The Cleveland Plain Dealer reports:
NOTE: Mitchell Chester, who is quoted in the article, is one of 3 finalists for Kentucky Education Commissioner.
Educators will soon be able to determine whether students taking Algebra II in Lakewood, Ohio, are learning as much as students taking the same class 490 miles away in Lakewood, N.J.
That's because the two states are part of a nine-state consortium that has developed a common, end-of-course Algebra II exam. It marks the largest effort a group of states has undertaken to develop a common assessment based on common standards...
The exam, which will be available to districts in May 2008, will give Ohio educators an external gauge of how their classes measure up against very similar standards in other states, said Mitchell Chester, associate Ohio superintendent for policy and accountability.

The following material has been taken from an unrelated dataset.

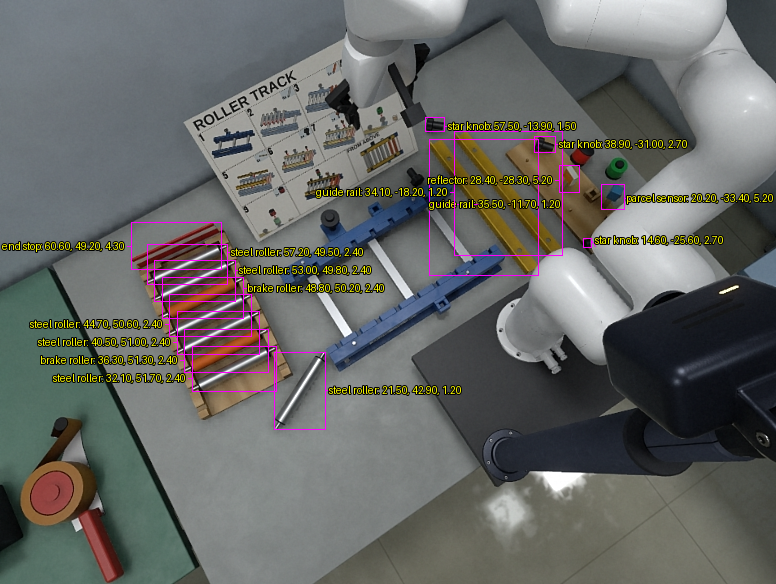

Districts do not have to administer the exam. But interest in such an assessment appears to be high, Chester said.
About 200,000 students in nine states - Kentucky, Arkansas, Indiana, Maryland, Massachusetts, Pennsylvania and Rhode Island, as well as New Jersey and Ohio - are expected to take the exam.
"This kind of end-of-the-course exam will provide districts with a lot of feedback on how their curriculum is matching up," Chester said. "We have to have our eyes open as to whether our students are leaving high school prepared to compete in a global economy."